The market was hopeful that RBI would not change policy rates. The reason for this was that in October, the rate of retail inflation rose to 7.61 percent. This was the highest level since May 2014.
The Reserve Bank of India (RBI) did not change policy rates for the third consecutive time on Friday. He has kept his stance soft. Even in October, the RBI kept the policy rates unchanged. In March and May 2020, the repo rate was cut twice in a row. After this announcement by the Reserve Bank, the repo rate remains at 4 percent and the reverse repo rate at 3.35 percent.
The market was hopeful that RBI would not change policy rates. The reason for this was that in October, the rate of retail inflation rose to 7.61 percent. This was the highest level since May 2014.
Let us see here how the interest rate cuts affect the investors of new, existing and fixed deposits.

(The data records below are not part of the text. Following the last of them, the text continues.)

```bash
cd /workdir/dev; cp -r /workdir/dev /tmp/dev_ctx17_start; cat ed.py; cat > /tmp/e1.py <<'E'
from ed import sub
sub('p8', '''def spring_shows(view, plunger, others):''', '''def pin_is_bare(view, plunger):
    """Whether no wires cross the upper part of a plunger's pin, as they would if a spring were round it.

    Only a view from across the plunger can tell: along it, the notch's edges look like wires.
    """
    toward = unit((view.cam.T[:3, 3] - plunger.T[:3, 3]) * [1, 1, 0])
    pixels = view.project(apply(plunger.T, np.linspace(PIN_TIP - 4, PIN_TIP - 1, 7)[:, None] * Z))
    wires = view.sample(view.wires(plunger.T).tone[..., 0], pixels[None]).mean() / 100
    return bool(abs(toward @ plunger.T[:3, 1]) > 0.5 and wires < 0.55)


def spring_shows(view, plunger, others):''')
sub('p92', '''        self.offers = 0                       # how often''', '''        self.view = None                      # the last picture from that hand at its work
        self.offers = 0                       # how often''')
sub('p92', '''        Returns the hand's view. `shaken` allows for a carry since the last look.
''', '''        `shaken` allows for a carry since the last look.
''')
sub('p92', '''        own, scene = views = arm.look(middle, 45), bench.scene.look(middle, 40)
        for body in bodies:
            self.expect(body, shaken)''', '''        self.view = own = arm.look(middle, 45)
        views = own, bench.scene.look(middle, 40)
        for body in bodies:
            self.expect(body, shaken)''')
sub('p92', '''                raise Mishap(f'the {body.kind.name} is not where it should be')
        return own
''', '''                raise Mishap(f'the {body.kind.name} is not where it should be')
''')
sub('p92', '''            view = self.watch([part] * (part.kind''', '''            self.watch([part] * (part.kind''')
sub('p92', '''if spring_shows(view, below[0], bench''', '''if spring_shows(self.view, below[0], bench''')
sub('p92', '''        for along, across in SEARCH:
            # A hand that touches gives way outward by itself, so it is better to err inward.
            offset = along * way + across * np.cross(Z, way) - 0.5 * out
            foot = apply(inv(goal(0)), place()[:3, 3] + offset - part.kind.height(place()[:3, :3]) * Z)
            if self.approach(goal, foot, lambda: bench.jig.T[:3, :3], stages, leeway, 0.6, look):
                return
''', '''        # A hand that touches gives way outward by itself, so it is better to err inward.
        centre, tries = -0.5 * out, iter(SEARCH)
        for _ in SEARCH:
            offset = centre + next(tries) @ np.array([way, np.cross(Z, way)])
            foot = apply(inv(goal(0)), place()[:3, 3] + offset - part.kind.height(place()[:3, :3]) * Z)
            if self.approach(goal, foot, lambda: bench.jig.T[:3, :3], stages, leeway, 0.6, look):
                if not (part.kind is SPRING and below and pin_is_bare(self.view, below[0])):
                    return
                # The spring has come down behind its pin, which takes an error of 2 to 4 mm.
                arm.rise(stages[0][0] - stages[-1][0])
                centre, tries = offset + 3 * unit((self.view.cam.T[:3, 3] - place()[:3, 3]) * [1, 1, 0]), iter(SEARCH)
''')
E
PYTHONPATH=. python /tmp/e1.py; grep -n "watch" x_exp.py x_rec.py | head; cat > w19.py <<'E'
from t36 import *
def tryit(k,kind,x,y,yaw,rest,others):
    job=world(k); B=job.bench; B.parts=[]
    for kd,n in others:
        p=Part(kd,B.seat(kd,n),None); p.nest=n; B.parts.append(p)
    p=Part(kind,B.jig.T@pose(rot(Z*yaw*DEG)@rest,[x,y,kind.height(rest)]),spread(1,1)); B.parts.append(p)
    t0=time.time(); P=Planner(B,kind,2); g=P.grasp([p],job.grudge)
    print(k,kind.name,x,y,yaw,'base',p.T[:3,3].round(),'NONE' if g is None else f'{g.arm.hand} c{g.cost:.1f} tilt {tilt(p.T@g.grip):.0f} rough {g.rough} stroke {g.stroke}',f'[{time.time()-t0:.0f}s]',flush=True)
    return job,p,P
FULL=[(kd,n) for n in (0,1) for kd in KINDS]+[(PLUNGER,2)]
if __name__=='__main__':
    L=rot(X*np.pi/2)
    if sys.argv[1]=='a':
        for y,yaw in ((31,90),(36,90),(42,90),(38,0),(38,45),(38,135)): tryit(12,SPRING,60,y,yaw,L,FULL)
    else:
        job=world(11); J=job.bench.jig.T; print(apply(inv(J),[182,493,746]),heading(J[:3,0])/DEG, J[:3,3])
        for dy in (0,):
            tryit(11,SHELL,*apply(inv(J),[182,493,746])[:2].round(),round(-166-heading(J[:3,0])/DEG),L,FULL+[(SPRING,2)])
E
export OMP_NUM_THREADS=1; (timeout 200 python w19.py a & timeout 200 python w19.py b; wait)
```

Good interest is getting here on FD, there will be a big profit on the maturity of this time
The decision to keep the interest rates unchanged is good news for the investors of Fixed Deposit (FD). Banks will avoid reducing the FD rates. This step of RBI for those taking loans from banks means that banks will also stop cutting interest rates on loans for the present. Those who invest in
low
fixed deposits (FDs), especially senior citizens, can get relief from fixed income . The decision to keep the repo rate unchanged will prevent banks from cutting FD rates. Following the RBI’s decision to cut the repo rate in March and May, the major banks had reduced the interest rates on fixed deposits.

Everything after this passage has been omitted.